Coleção Tarantino

Os admiradores de Quentin Tarantino se deliciarão com o lançamento de caixa com a Coleção Tarantino (“Pulp Fiction”, “Jackie Brown”, “Kill Bill I e II”), pela Imagem Filmes. Nessa caixa, com exceção de “Cães de Aluguel” e “Bastardos Inglórios”, o restante da obra do grande geek do cinema americano. Da Coleção, em função da repercussão que causou, e de rapidamente ter ganhado a aura de um dos filmes mais celebrados das últimas décadas, destaque para “Pulp Fiction” (1994).

Com “Pulp Fiction”, Tarantino ganhou a Palma de Ouro no Festival de Cannes, e o Oscar de melhor roteiro. Ele foi, então, alçado à condição de grande símbolo da cultura pop e de referência de cinema pós-moderno. Para muitos, a questão era a de saber como ele se conduziria e manteria o padrão de cinema com narrativa descolada e antenada aos hábitos de marginais comuns, com diálogos tão insólitos quanto banais. Para os desconfiados, sua filmografia seguinte guarda lugar de inequívoco destaque na história do cinema americano.

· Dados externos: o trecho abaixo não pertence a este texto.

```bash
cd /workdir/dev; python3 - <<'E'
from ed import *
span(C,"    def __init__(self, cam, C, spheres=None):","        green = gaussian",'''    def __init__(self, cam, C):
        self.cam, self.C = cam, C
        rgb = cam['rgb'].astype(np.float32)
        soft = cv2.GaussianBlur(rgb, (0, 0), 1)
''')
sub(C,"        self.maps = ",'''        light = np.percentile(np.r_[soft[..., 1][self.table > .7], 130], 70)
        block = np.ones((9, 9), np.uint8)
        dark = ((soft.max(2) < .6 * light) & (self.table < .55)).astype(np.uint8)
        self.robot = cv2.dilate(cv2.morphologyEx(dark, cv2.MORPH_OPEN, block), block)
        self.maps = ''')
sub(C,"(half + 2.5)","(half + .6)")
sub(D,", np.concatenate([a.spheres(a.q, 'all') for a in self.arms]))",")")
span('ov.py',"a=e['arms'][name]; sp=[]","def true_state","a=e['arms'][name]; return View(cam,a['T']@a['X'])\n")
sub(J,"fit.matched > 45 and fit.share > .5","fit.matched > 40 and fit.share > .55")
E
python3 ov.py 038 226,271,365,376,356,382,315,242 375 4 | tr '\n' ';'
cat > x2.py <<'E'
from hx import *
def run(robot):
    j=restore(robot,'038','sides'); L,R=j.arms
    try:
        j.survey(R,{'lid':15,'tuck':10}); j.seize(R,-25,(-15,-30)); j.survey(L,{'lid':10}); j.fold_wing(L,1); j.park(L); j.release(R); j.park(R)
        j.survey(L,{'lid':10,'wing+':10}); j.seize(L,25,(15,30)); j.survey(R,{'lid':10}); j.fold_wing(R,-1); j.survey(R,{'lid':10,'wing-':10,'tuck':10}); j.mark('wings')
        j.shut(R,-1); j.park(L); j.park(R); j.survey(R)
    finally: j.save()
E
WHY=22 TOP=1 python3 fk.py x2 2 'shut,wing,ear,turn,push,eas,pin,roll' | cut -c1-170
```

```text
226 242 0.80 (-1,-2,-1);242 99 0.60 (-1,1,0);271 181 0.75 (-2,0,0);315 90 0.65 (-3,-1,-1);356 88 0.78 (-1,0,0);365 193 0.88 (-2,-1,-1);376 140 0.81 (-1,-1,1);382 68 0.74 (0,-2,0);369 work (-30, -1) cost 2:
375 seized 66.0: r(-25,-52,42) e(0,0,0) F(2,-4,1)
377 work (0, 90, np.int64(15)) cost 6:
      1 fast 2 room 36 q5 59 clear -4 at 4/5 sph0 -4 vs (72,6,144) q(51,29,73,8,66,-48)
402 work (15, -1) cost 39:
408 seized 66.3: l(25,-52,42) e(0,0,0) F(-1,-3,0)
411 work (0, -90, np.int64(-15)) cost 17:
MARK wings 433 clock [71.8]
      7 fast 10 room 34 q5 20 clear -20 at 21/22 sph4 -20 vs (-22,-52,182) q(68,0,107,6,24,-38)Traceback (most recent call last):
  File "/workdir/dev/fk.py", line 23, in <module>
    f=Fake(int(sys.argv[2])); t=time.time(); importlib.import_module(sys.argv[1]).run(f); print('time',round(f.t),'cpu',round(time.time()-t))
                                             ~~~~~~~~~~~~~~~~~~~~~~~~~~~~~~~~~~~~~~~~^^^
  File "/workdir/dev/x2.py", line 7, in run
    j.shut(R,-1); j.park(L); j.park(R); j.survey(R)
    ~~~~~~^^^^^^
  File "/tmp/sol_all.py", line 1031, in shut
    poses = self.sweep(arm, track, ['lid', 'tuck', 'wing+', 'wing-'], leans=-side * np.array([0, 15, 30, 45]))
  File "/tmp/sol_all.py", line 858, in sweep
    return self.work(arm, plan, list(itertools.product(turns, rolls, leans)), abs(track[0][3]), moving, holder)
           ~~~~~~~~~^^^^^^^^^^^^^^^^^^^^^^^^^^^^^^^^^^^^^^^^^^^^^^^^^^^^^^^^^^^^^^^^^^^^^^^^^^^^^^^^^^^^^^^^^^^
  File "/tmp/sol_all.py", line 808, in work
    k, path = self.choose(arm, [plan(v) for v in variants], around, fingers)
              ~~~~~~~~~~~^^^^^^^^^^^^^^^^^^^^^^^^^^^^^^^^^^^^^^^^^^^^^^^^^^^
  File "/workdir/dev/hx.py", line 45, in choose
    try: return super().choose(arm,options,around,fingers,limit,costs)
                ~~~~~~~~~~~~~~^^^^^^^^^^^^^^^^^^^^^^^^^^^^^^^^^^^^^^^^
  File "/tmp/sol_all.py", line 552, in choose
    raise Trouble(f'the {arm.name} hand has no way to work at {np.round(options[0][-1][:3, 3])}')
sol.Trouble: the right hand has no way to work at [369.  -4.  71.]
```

O espaço que ocupa nessa cena se deve, em grande parte, a “Pulp Fiction”, uma espécie de suma do estilo Tarantino. A narrativa alterna situações e temporalidade com o intuito de embaralhar a compreensão do espectador acostumado a uma trama linear. O filme começa e termina com a mesma sequên­cia, mas não se trata de um flashback convencional, pois intercala à trama situações que envolvem os personagens em ações passadas e futuras. Por si só, essa ousadia narrativa seria suficiente para fazer de “Pulp Fiction” um filme pouco comum. Mas, nesse arroubo narrativo, uma trama que prende o espectador tanto quanto o desconcerta.

É na capacidade de fazer um filme para um público amplo, e que exige atenção redobrada para que se possa acompanhá-lo, que reside a genialidade de Tarantino. Assim, “Pulp Fiction” está longe do que seria um filme com pretensões intelectuais, mas, paradoxalmente, nele são expostos tipos e excentricidades do submundo da violência, dignos de um filme de tese. A dupla de assassinos frívolos vividos por Samuel L. Jackson e John Travolta, o boxeador em conflito com a honra familiar, o gângster que passeia sem segurança pelas ruas, os caipiras pervertidos de uma loja de penduricalhos, revelam um mundo sórdido, grotesco, mas tratado com humor cáustico.

O humor corrosivo é, de fato, o aspecto que mais salta a atenção nesse filme. Mas ele é dosado de forma a que não se perca de vista outra dimensão igualmente importante: a ironia. Por meio desse recurso estilístico, Tarantino trata de temas carregados no plano religioso, como sentimento de culpa, vingança e redenção, assim como temas tão triviais quanto o das diferenças nos lanches de lanchonetes americanas. Na medida em que recorre à ironia, a narrativa de “Pulp Fiction” retrata, simultaneamente, a complexidade e a futilidade de um segmento da sociedade americana. Situações tensas são apaziguadas ao ponto do deboche; em igual medida, entretanto, longos diálogos sobre hábitos alimentares assumem a feição de uma querela medieval sobre a existência de Deus.

Em “Pulp Fiction”, Tarantino equilibra humor e ironia num nível que, quase duas décadas depois, esse filme guarda o mesmo frescor. A percepção de que uma obra não envelheceu é a melhor senha para se aquilatar seu valor artístico. Para os que se apegam ao slogan de filme datado, contudo, fica como dica observar os celulares em forma de tijolo, design característico desses aparelhos no início dos anos de 1990.